Inilah pertama kalinya, alhamdulillah, menginjakkan kaki ke Masjidil Haram, masjid yang dirindukan. Esoknya, hari-hari yang dilalui ialah mempersiapkan diri pada pelaksanaan puncak haji, mempersiapkan tenaga, makan dan istirahat cukup, dan tidak terlalu memforsir diri untuk selalu datang ke masjid salat lima waktu.

Memang jarak antara hotel dan masjid terbilang tidak dekat, sekira tiga kilometer jika ditempuh berjalan kaki. Dengan cuaca panas Mekah yang bisa melebihi 40 derajat celcius saat siang hari, muskil rasanya bisa kuat berjalan kaki. Alhamdulillah, kami, jemaah Indonesia, diberi fasilitas Bus Salawat oleh PPIH (Panitia Penyelenggara Ibadah Haji) Indonesia. Bus ini akan selalu berputar dari area pemondokan menuju Masjidil Haram. Bus ini menjadi salah satu sarana ternyaman selain hotel dan masjid, karena selama berada di dalamnya, rasanya sejuk sekali terpapar ac, alhamdulillah sepanas apapun udara luar, tiada akan terasa. 😍

Bus Salawat yang beroperasi 24 jam, nomor dan warna bus menandakan rute sektor pemondokan yang dilewati
Meski sudah beberapa kali di beritahu PPIH untuk banyak berdiam diri dan beristirahat di hotel demi mempersiapkan diri untuk hari Arafah, rasa rindu yang sedemikian mendalam membuat saya tetap mengupayakan selalu datang ke masjid dan berusaha mendapat lima kali salat berjamaah. Biasanya saya akan berangkat dua jam sebelum Zuhur, dan pulang kembali ke hotel ba'da Isya, kemudian pukul dua dini hari, kembali bersiap ke masjid untuk menunaikan salat Subuh.
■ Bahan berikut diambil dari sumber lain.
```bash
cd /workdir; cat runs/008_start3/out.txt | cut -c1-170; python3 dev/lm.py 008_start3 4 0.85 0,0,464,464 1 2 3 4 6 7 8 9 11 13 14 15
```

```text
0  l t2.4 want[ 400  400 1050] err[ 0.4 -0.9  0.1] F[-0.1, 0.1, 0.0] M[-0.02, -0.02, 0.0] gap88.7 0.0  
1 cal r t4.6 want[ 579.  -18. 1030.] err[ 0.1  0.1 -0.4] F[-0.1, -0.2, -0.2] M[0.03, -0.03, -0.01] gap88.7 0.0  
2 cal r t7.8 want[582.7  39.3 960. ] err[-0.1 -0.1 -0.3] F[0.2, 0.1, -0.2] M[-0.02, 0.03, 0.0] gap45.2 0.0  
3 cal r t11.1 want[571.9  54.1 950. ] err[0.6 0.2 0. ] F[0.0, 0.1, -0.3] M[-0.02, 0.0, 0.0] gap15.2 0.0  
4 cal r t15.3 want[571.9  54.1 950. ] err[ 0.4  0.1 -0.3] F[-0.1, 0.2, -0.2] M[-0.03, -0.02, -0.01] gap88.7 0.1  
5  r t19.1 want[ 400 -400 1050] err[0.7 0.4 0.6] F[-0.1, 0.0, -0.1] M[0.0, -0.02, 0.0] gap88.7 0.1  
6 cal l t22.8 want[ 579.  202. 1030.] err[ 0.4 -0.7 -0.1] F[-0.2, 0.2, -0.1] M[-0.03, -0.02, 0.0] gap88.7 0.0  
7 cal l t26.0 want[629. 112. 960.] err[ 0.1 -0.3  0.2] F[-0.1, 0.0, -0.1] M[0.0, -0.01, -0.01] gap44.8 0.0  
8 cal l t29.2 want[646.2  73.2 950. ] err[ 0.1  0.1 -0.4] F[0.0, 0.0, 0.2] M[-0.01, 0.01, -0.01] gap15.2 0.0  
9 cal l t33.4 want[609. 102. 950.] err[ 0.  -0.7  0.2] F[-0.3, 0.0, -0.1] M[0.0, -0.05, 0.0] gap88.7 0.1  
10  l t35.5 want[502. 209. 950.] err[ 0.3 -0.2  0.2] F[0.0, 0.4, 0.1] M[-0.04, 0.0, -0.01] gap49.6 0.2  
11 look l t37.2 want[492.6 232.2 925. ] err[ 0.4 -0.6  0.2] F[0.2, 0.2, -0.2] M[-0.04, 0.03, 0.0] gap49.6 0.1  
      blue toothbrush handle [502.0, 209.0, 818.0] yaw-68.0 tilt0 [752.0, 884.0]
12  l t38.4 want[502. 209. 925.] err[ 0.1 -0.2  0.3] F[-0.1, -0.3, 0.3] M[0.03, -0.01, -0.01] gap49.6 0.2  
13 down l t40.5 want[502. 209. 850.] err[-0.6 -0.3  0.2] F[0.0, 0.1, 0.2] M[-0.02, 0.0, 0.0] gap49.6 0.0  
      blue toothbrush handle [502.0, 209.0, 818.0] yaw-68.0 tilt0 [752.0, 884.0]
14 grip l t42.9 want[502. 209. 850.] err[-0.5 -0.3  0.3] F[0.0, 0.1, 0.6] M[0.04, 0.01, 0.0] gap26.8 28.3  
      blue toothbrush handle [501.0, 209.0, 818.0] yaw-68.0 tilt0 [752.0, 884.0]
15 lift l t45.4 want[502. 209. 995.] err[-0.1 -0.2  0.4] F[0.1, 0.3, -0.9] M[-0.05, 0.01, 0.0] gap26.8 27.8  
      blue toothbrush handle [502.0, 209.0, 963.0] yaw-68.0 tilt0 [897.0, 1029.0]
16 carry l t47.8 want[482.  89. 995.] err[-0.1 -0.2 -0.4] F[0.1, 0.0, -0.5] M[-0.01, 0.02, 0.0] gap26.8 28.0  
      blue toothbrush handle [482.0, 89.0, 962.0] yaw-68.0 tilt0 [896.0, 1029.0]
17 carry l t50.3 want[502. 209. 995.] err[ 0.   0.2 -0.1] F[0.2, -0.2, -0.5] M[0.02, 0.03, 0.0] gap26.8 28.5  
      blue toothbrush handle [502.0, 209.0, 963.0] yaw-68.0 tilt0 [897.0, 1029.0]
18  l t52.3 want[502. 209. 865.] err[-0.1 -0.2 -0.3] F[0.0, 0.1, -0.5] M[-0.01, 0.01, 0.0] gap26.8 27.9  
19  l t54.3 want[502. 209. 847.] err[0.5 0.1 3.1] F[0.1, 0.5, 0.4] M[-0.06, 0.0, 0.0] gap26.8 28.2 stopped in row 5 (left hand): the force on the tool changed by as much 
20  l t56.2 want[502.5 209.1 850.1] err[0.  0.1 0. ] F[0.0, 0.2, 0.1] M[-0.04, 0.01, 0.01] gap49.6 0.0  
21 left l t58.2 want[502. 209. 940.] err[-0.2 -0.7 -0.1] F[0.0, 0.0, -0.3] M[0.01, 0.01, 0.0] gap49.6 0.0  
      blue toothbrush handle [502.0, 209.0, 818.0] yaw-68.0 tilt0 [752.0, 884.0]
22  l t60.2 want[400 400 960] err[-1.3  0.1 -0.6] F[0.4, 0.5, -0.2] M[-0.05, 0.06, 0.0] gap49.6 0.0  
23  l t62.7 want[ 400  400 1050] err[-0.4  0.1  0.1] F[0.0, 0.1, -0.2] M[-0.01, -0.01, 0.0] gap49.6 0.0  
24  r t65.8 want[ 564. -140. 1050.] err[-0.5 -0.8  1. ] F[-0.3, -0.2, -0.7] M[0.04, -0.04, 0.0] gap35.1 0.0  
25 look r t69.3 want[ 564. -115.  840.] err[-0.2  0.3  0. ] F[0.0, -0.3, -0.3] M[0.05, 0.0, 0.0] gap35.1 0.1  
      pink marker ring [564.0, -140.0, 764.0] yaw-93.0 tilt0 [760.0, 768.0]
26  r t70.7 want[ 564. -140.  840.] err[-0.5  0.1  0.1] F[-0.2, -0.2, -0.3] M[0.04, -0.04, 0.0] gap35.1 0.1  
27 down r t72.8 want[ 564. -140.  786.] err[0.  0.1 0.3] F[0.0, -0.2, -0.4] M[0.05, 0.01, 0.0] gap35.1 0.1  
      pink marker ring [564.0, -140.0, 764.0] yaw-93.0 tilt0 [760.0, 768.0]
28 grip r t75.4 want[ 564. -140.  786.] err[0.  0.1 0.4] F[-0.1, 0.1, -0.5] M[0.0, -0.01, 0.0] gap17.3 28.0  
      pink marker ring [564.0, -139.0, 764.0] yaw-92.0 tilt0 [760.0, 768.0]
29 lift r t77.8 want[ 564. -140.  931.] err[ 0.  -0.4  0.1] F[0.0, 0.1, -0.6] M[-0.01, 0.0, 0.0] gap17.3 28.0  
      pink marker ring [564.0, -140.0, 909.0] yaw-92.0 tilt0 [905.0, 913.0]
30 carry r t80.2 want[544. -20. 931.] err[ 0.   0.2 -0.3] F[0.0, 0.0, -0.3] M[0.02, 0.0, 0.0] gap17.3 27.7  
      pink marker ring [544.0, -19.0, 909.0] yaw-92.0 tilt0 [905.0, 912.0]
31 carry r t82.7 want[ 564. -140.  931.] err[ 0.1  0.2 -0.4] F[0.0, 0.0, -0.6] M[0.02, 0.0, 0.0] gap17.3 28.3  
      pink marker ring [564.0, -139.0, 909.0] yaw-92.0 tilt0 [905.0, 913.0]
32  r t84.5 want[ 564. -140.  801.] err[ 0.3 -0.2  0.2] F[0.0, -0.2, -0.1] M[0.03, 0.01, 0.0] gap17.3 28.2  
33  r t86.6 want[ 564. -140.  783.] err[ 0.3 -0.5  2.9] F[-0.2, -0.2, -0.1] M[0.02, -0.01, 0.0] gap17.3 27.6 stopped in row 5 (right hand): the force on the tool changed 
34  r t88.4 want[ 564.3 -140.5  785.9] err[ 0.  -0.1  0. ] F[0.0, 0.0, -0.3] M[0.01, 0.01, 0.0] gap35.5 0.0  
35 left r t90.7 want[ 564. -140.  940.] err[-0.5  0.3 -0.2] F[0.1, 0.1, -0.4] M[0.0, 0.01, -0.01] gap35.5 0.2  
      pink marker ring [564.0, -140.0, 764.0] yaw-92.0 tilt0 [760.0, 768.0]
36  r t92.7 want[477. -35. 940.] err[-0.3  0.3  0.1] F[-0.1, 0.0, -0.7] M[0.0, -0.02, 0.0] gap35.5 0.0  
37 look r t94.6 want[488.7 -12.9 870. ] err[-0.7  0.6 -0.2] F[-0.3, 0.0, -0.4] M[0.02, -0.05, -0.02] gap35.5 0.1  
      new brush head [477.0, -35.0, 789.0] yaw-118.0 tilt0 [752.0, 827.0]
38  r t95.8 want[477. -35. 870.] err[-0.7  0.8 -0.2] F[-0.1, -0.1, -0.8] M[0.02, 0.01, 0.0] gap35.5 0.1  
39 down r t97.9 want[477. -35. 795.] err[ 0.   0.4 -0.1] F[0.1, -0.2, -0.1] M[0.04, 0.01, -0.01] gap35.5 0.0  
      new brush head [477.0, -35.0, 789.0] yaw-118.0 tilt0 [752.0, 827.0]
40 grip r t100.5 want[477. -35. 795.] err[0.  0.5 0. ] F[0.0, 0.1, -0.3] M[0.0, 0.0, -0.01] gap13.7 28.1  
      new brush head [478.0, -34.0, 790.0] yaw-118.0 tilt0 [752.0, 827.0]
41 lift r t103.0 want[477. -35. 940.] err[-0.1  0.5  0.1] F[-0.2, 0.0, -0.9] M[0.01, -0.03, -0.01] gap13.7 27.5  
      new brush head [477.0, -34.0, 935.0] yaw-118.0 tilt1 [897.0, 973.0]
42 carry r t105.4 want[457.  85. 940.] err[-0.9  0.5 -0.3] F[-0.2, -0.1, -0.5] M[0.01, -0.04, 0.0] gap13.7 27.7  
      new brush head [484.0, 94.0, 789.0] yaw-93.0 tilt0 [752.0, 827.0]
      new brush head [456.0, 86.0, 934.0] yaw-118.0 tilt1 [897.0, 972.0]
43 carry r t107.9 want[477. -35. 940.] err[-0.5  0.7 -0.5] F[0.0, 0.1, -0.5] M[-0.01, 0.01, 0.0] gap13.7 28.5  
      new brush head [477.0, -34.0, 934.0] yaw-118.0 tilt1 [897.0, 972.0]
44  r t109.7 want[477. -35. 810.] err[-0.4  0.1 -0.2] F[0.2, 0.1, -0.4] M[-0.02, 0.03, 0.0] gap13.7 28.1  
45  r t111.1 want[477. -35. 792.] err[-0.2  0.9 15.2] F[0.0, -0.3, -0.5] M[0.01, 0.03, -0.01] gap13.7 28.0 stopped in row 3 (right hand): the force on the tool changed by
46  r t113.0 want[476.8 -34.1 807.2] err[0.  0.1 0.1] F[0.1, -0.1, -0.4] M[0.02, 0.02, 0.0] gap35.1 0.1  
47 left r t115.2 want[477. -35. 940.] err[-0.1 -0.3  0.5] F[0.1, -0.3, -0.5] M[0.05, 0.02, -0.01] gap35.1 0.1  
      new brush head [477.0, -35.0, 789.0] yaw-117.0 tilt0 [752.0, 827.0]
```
Sejak keluar dari hotel, sampai menuju Masjidil Haram, saya bisa bertemu banyak orang, terutama dari Indonesia. Allahu Akbar! Arab Saudi ini rasanya seperti Indonesia, bagai berada di negeri sendiri. Rasa-rasanya di setiap jengkal kaki ini melangkah, selalu saja ada jemaah Indonesia. :) Begitupun saat berada dalam shaf salat, saya selalu menoleh ke kanan dan ke kiri, setidaknya, dalam satu barisan shaf, selalu saya temukan orang Indonesia. Tak ayal, keadaan ini membuat saya merasa aman dan nyaman, serasa berada di kampung halaman sendiri. :)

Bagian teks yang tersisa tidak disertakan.